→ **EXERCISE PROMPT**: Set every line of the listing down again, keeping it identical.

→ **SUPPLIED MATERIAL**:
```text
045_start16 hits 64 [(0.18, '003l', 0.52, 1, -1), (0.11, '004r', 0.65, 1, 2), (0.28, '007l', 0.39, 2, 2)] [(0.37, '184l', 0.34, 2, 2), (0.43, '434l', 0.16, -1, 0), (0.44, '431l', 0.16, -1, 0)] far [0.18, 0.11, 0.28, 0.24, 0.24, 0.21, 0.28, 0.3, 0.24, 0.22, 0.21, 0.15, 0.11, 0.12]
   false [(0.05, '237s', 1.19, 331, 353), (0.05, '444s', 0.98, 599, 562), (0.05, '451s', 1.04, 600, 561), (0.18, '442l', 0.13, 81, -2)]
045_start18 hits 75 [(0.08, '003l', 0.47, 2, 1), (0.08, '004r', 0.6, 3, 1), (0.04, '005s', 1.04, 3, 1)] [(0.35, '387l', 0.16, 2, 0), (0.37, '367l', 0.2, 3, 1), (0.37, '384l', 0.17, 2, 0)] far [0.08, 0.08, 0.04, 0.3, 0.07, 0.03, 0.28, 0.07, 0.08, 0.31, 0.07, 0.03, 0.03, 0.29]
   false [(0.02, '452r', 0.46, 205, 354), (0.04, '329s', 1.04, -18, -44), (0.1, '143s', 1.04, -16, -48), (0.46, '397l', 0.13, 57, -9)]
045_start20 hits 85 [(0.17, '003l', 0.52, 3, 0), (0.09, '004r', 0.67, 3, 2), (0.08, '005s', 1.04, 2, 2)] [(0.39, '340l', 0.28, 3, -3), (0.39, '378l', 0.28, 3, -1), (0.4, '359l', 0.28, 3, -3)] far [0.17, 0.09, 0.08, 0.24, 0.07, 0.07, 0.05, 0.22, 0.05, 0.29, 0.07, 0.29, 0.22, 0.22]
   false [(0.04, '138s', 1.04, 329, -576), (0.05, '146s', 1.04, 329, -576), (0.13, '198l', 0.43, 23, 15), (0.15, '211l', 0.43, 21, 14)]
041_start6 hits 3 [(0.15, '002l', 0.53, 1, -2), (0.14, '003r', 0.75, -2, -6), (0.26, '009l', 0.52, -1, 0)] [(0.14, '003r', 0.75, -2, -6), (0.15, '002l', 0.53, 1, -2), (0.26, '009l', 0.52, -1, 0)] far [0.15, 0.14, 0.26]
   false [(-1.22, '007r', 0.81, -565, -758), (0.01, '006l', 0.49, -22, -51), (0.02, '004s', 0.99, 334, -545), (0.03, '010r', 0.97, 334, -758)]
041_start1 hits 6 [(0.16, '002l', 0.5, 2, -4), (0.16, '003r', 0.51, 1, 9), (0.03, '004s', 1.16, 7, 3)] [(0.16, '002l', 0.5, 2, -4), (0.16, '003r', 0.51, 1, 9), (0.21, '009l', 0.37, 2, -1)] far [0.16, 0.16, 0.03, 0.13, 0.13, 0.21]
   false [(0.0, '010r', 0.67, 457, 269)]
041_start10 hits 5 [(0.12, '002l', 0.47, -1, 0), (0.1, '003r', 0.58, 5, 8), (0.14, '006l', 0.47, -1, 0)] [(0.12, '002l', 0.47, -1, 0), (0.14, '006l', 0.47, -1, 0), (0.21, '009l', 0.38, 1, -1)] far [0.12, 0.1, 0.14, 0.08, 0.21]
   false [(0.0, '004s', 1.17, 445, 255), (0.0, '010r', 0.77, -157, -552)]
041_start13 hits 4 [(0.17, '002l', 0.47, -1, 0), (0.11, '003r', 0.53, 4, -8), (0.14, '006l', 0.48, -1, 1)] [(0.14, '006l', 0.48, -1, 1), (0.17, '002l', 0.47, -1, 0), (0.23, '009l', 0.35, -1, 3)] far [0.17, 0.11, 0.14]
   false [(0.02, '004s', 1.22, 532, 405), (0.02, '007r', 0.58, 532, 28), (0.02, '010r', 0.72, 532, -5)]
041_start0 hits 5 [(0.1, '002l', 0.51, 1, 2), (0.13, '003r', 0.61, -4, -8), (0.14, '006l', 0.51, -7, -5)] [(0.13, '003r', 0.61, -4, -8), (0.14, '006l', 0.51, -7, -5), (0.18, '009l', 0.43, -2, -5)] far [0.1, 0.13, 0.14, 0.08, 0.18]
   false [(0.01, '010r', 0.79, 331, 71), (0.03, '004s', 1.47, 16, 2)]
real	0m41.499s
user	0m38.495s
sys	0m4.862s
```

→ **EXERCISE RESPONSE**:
```text
045_start16 hits 64 [(0.18, '003l', 0.52, 1, -1), (0.11, '004r', 0.65, 1, 2), (0.28, '007l', 0.39, 2, 2)] [(0.37, '184l', 0.34, 2, 2), (0.43, '434l', 0.16, -1, 0), (0.44, '431l', 0.16, -1, 0)] far [0.18, 0.11, 0.28, 0.24, 0.24, 0.21, 0.28, 0.3, 0.24, 0.22, 0.21, 0.15, 0.11, 0.12]
   false [(0.05, '237s', 1.19, 331, 353), (0.05, '444s', 0.98, 599, 562), (0.05, '451s', 1.04, 600, 561), (0.18, '442l', 0.13, 81, -2)]
045_start18 hits 75 [(0.08, '003l', 0.47, 2, 1), (0.08, '004r', 0.6, 3, 1), (0.04, '005s', 1.04, 3, 1)] [(0.35, '387l', 0.16, 2, 0), (0.37, '367l', 0.2, 3, 1), (0.37, '384l', 0.17, 2, 0)] far [0.08, 0.08, 0.04, 0.3, 0.07, 0.03, 0.28, 0.07, 0.08, 0.31, 0.07, 0.03, 0.03, 0.29]
   false [(0.02, '452r', 0.46, 205, 354), (0.04, '329s', 1.04, -18, -44), (0.1, '143s', 1.04, -16, -48), (0.46, '397l', 0.13, 57, -9)]
045_start20 hits 85 [(0.17, '003l', 0.52, 3, 0), (0.09, '004r', 0.67, 3, 2), (0.08, '005s', 1.04, 2, 2)] [(0.39, '340l', 0.28, 3, -3), (0.39, '378l', 0.28, 3, -1), (0.4, '359l', 0.28, 3, -3)] far [0.17, 0.09, 0.08, 0.24, 0.07, 0.07, 0.05, 0.22, 0.05, 0.29, 0.07, 0.29, 0.22, 0.22]
   false [(0.04, '138s', 1.04, 329, -576), (0.05, '146s', 1.04, 329, -576), (0.13, '198l', 0.43, 23, 15), (0.15, '211l', 0.43, 21, 14)]
041_start6 hits 3 [(0.15, '002l', 0.53, 1, -2), (0.14, '003r', 0.75, -2, -6), (0.26, '009l', 0.52, -1, 0)] [(0.14, '003r', 0.75, -2, -6), (0.15, '002l', 0.53, 1, -2), (0.26, '009l', 0.52, -1, 0)] far [0.15, 0.14, 0.26]
   false [(-1.22, '007r', 0.81, -565, -758), (0.01, '006l', 0.49, -22, -51), (0.02, '004s', 0.99, 334, -545), (0.03, '010r', 0.97, 334, -758)]
041_start1 hits 6 [(0.16, '002l', 0.5, 2, -4), (0.16, '003r', 0.51, 1, 9), (0.03, '004s', 1.16, 7, 3)] [(0.16, '002l', 0.5, 2, -4), (0.16, '003r', 0.51, 1, 9), (0.21, '009l', 0.37, 2, -1)] far [0.16, 0.16, 0.03, 0.13, 0.13, 0.21]
   false [(0.0, '010r', 0.67, 457, 269)]
041_start10 hits 5 [(0.12, '002l', 0.47, -1, 0), (0.1, '003r', 0.58, 5, 8), (0.14, '006l', 0.47, -1, 0)] [(0.12, '002l', 0.47, -1, 0), (0.14, '006l', 0.47, -1, 0), (0.21, '009l', 0.38, 1, -1)] far [0.12, 0.1, 0.14, 0.08, 0.21]
   false [(0.0, '004s', 1.17, 445, 255), (0.0, '010r', 0.77, -157, -552)]
041_start13 hits 4 [(0.17, '002l', 0.47, -1, 0), (0.11, '003r', 0.53, 4, -8), (0.14, '006l', 0.48, -1, 1)] [(0.14, '006l', 0.48, -1, 1), (0.17, '002l', 0.47, -1, 0), (0.23, '009l', 0.35, -1, 3)] far [0.17, 0.11, 0.14]
   false [(0.02, '004s', 1.22, 532, 405), (0.02, '007r', 0.58, 532, 28), (0.02, '010r', 0.72, 532, -5)]
041_start0 hits 5 [(0.1, '002l', 0.51, 1, 2), (0.13, '003r', 0.61, -4, -8), (0.14, '006l', 0.51, -7, -5)] [(0.13, '003r', 0.61, -4, -8), (0.14, '006l', 0.51, -7, -5), (0.18, '009l', 0.43, -2, -5)] far [0.1, 0.13, 0.14, 0.08, 0.18]
   false [(0.01, '010r', 0.79, 331, 71), (0.03, '004s', 1.47, 16, 2)]
real	0m41.499s
user	0m38.495s
sys	0m4.862s
```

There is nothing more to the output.